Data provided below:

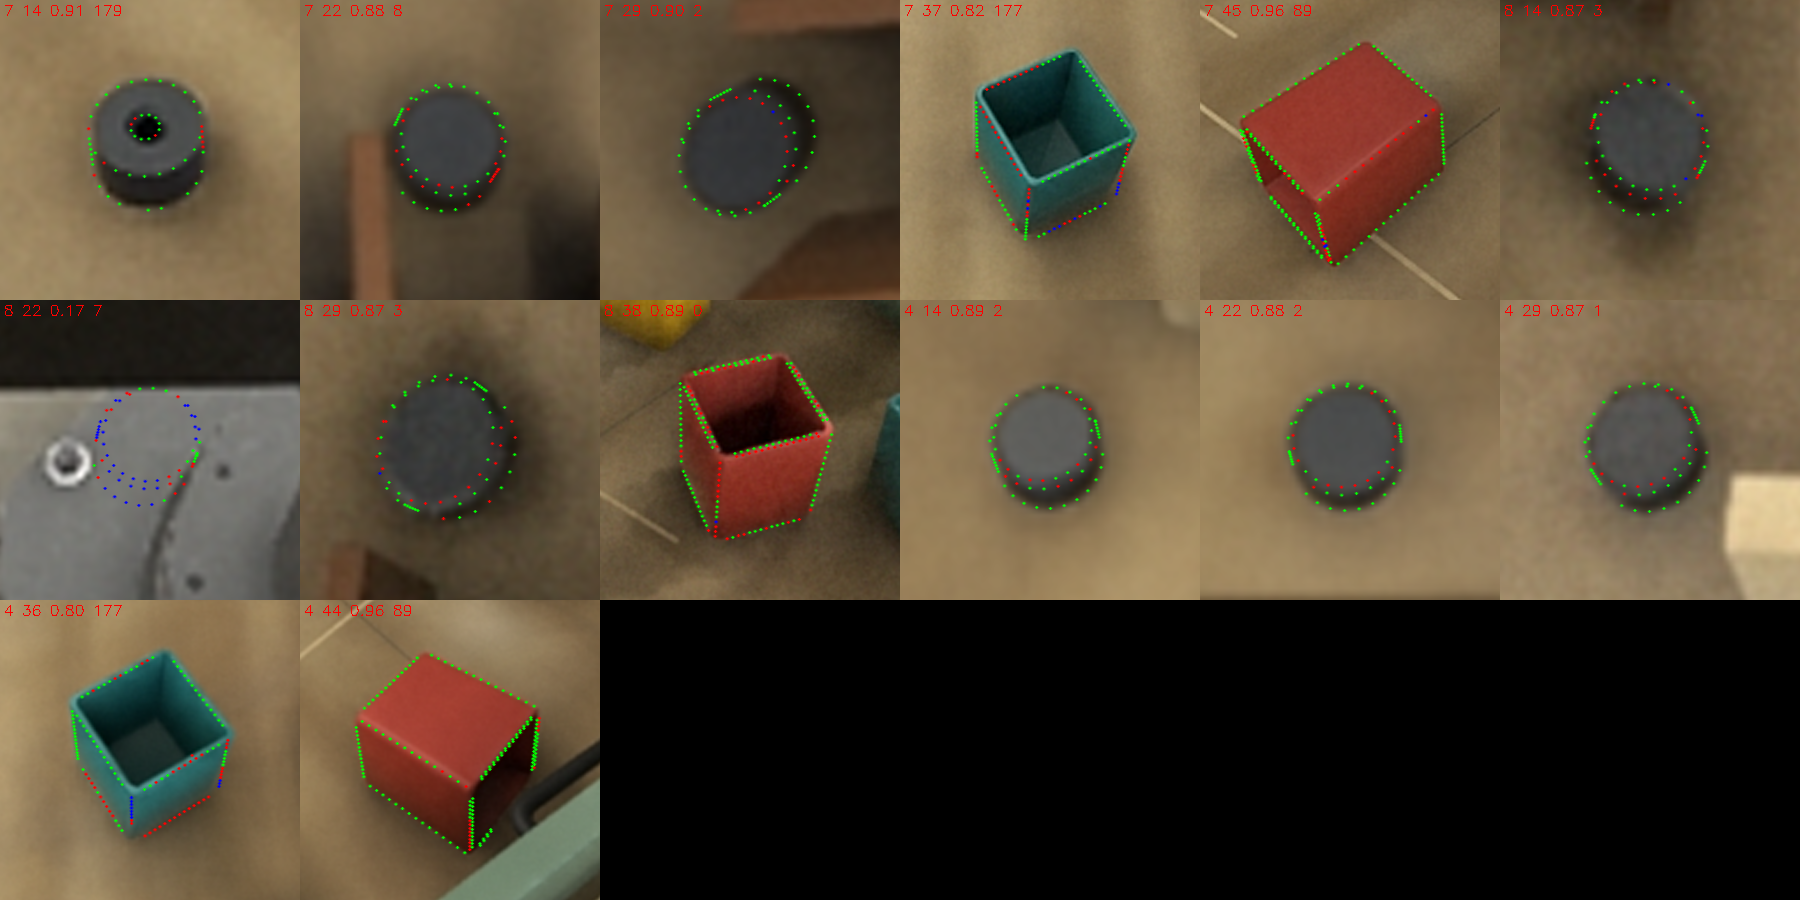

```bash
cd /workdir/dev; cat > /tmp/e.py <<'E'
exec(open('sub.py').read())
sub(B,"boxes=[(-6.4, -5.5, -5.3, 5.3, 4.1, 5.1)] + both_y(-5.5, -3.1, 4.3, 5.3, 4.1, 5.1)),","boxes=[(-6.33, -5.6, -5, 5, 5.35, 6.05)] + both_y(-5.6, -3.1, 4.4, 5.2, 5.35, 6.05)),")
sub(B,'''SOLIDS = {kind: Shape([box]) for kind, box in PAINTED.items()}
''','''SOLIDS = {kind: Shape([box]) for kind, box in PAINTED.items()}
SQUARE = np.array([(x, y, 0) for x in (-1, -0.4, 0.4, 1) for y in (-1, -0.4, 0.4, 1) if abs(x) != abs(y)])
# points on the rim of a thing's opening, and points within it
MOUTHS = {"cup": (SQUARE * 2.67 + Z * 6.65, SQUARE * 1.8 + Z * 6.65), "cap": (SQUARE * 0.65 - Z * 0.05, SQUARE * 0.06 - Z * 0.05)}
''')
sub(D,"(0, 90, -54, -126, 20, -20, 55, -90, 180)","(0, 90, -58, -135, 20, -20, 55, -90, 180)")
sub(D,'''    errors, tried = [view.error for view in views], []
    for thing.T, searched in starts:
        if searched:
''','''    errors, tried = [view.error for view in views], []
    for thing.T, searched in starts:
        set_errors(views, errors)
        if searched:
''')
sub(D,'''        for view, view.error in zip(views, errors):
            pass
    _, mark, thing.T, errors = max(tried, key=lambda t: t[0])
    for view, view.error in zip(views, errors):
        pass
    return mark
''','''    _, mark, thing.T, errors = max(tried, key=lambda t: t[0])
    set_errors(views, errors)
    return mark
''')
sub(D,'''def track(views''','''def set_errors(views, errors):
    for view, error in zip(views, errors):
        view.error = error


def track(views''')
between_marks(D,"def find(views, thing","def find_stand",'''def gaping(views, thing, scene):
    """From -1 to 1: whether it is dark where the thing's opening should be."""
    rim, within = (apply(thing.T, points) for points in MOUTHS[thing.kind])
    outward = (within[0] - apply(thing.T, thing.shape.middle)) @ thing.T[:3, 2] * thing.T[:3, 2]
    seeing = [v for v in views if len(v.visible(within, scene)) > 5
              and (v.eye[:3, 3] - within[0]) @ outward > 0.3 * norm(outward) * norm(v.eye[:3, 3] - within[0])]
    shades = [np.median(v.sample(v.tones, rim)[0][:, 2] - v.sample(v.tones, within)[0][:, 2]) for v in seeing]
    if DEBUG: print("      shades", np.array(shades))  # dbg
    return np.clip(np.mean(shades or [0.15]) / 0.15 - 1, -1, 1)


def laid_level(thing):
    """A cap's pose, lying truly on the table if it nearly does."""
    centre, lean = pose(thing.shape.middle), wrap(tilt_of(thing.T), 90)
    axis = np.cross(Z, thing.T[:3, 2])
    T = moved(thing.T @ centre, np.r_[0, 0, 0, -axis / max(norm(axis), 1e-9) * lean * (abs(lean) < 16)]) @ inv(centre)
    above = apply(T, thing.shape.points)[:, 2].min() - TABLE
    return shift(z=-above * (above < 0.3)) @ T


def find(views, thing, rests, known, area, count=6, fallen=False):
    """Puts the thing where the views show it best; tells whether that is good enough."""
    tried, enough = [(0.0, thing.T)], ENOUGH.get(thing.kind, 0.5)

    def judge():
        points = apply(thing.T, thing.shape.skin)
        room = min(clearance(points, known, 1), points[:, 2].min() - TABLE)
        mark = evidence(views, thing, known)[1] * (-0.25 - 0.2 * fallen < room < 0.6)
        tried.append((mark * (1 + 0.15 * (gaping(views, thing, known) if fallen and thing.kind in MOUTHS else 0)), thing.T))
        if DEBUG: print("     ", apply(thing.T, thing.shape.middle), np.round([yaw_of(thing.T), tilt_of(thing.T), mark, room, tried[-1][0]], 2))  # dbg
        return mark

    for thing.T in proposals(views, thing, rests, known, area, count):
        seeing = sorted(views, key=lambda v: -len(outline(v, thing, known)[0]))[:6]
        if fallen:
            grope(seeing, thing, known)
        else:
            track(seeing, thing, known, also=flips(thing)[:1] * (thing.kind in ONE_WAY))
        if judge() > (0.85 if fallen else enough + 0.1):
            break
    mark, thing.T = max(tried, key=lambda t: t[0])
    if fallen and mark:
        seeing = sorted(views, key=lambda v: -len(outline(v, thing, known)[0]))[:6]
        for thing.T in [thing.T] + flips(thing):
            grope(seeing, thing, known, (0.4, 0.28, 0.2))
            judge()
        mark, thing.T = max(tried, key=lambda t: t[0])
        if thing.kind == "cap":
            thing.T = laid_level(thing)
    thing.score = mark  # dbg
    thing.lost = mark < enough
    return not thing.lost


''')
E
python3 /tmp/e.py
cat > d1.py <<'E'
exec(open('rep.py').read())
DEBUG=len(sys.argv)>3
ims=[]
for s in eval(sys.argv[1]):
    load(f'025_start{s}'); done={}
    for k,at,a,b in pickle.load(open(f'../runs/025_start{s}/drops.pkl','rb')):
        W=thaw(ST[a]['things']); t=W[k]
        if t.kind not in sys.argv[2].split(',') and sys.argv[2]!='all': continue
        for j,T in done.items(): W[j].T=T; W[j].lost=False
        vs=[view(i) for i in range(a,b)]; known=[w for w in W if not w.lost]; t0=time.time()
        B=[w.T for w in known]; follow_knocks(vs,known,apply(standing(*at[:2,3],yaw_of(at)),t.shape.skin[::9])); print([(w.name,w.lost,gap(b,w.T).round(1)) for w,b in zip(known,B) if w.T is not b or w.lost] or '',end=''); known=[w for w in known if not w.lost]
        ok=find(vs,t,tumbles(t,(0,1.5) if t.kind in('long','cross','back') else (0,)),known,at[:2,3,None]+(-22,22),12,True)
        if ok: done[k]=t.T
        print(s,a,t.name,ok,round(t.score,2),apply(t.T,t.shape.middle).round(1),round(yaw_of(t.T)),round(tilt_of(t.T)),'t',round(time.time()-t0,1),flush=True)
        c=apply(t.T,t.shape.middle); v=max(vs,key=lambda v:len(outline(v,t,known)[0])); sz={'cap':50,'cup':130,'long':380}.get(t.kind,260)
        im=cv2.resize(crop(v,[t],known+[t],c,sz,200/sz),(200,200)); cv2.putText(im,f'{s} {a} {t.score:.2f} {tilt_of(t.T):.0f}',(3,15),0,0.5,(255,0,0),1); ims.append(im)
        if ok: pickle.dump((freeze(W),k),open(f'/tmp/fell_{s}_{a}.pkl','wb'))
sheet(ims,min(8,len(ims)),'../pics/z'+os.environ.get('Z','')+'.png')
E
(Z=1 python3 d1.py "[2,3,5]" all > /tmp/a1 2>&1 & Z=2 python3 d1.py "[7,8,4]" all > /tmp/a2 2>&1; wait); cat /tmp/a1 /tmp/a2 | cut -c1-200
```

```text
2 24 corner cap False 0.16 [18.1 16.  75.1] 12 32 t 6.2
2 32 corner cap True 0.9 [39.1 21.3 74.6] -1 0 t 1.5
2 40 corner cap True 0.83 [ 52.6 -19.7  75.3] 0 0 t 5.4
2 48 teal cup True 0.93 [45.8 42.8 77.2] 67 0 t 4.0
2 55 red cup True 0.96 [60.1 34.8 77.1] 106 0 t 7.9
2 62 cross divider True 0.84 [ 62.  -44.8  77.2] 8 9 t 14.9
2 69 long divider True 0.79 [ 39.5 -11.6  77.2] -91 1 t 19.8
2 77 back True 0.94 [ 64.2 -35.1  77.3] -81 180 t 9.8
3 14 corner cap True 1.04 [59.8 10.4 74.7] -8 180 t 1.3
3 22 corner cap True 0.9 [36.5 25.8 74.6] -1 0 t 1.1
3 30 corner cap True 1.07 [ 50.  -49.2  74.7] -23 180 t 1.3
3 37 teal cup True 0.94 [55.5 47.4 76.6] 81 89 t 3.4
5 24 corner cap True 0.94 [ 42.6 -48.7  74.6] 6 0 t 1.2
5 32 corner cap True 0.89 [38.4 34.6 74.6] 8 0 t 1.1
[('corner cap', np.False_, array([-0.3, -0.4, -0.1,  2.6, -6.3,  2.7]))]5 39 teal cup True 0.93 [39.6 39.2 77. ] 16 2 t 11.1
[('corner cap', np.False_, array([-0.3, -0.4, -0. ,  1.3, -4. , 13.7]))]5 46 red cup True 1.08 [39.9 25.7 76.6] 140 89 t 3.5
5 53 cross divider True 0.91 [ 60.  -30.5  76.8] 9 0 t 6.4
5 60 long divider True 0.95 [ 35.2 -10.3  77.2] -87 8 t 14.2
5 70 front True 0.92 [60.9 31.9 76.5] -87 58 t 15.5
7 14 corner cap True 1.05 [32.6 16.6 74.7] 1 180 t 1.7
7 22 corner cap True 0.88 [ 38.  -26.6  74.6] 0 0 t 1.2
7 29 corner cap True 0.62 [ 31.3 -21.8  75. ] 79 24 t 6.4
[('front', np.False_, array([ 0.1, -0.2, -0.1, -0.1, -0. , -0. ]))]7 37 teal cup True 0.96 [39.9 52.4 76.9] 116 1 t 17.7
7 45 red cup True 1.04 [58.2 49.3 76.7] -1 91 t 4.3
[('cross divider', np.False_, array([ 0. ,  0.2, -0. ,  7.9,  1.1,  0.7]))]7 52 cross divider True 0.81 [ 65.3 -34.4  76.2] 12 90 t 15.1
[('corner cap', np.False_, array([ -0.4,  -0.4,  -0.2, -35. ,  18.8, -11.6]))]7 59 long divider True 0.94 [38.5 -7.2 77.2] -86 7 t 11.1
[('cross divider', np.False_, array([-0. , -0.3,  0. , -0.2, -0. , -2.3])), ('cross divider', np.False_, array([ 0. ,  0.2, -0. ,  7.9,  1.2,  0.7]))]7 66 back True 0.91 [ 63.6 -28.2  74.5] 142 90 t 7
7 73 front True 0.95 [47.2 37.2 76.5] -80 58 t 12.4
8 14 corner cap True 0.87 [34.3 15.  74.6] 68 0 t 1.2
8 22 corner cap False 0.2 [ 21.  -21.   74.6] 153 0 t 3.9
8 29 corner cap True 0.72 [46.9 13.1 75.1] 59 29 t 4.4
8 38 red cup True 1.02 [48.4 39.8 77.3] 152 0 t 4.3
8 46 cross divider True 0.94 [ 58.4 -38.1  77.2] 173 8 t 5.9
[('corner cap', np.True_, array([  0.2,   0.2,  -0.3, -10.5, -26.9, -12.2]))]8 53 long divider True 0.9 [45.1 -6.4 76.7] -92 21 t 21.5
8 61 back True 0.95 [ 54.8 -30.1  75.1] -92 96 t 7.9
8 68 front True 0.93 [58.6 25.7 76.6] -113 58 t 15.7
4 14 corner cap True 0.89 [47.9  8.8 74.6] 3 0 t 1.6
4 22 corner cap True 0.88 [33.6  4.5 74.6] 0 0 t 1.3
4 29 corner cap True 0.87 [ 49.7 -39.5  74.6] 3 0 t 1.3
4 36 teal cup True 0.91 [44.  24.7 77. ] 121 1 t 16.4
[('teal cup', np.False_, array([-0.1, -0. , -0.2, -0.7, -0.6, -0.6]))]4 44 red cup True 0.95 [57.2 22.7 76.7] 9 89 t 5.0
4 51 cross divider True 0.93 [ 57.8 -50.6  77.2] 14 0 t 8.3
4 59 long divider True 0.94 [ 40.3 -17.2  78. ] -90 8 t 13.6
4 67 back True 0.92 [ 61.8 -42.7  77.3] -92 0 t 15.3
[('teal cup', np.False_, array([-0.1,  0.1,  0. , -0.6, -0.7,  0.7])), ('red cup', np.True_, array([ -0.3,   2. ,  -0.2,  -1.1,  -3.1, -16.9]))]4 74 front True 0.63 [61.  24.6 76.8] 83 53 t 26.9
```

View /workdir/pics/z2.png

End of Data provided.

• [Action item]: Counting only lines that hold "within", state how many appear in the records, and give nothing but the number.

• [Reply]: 6